Thanks for the reply.
My idea at the moment to write the application as the user interface to
the SQLite database. I do want all of the rdb features. I also
explicitly want something that is usable from other languages or
environments. I might someday think LuaJIT to be the direction I want to
go or whatever. So I want my data to be usable by most anybody. And I
think this view is a good thing for Pharo. I want Pharo to win because
it is the best solution. Not because of any particular technology lock-in.
As I was thinking about the searches that my wife will want in this
recipe database. It seemed to me that there was no easy searches just
iterating through collections of objects. Which is why in my initial
naive thinking that as I approached the problem it felt that in order to
search like we wanted to search it was not a simple solution regardless
of keeping it all Pharo and persisting in the image or moving the data
to an SQLite database. It just felt like I was going to write database
like methods to search over my collections and join and filter data from
hither, thither and yon. It seemed like moving to a real database would
be a win. I could be wrong and have a misconception of how to properly
solve the problem in Pharo/Smalltalk. I am completely open to my naive
initial conception being wrong. I am far from expert.
As I worked on the project and discussed it with my customer. This is my
first project with a customer. The project kept growing in scope and
requirements.
While I do have a customer, I do have an excellent relationship with my
customer. So I do have the liberty to learn and grow and even change
directions in this project using the technology of my choosing. :)
At the moment I am choosing Pharo and SQLite.
I at present do not see that writing an app on top of an SQLite database
would be more difficult than doing so in something like Lua. Unless
being less OO and more function is a big win.
I also somewhat have the thought of doing a test fork of the project in
a pure Pharo version. This just to test my present assumptions.
Whatever I do will be released with the exception of the recipes. The
content is not mine. :)
Who knows, my wife might be willing to release also. :)
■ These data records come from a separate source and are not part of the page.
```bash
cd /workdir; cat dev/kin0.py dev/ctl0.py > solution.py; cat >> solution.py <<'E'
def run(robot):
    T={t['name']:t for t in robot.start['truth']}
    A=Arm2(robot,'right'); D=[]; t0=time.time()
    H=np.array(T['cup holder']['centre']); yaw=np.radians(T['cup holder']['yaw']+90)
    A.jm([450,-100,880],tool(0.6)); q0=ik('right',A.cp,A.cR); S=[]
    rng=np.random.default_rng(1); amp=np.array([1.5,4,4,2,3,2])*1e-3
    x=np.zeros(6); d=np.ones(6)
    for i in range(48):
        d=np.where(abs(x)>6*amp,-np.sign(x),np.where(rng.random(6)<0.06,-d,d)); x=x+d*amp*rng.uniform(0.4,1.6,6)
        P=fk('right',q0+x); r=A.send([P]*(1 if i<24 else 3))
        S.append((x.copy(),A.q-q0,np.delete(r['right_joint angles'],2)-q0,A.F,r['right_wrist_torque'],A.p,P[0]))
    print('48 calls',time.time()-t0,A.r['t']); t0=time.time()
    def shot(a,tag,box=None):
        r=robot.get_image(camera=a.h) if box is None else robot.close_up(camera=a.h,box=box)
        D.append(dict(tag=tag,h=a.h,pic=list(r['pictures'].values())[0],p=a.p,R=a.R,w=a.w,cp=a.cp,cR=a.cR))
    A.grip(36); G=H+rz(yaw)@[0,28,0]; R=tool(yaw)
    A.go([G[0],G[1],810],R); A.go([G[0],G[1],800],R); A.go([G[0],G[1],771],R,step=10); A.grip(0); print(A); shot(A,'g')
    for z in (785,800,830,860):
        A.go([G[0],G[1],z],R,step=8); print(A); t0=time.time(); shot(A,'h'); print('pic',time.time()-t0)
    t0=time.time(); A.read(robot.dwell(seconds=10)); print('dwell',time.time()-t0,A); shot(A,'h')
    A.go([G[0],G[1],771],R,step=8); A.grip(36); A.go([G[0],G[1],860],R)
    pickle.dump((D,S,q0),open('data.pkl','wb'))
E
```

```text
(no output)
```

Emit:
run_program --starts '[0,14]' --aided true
That would test the scaling feature of the project. Most of you all
don't need recipes in our quantity.
Thanks.
Jimmie
On 10/15/2015 01:54 PM, Mariano Martinez Peck wrote:
Hi Jimmie,
Your approach seems very good from my point of view. As you know,
making directly SQL queries or even writing mappings via a relational
mapper are always a pain. So, my comment is that if you are willing to
NOT have acid, transactions, and many other of the relational db
features, you can use a simple one-file based approach like using
plain Fuel, or even SandstoneDB with Fuel. This scales well for
small/medium apps. The good thing with this approaches is that you do
not need to map classes to tables, and avoid having write queries
etc. Pros and cons, as always.
Cheers,
On Thu, Oct 15, 2015 at 3:43 PM, Robert Withers
<robert.w.with...@gmail.com <mailto:robert.w.with...@gmail.com>> wrote:
Thanks to both of you for the links. I appreciate you.
Robert
On 10/15/2015 02:22 PM, Esteban A. Maringolo wrote:
I haven't used SQLite in Pharo, but I used it in Android. It is a
pretty complete database solution, self contained in a single file
(and a shared library ;-)).
I already posted the slides of the PgCon where Richard Hipp states
that SQLite is the replacement of fopen() and not of a whole
RDBMS:
http://www.pgcon.org/2014/schedule/attachments/319_PGCon2014OpeningKeynote.pdf
You already have drivers for it here:
http://www.smalltalkhub.com/#!/~PharoExtras/NBSQLite3
<http://www.smalltalkhub.com/#%21/%7EPharoExtras/NBSQLite3>
Regards!
Esteban A. Maringolo
2015-10-15 15:05 GMT-03:00 Robert Withers
<robert.w.with...@gmail.com <mailto:robert.w.with...@gmail.com>>:
Hi Jimmie,
Is this SQlite adaptor you wrote published publicly? I'd
definitely like to
evaluate this technology for my stack.
Thank you,
Robet
On 10/15/2015 01:58 PM, Jimmie Houchin wrote:
Hello,
I am working on a project for my wife. I initially
thought I would keep
all my data inside Pharo because it is a simple
project and Pharo is
great at persistence in the image.
But as I pursued the project it felt like I was
reinventing the
database. So I thought why am I considering working so
hard to structure
my classes and objects in such a way that I am in
effect writing my own
database. All of this to avoid using a "real" database.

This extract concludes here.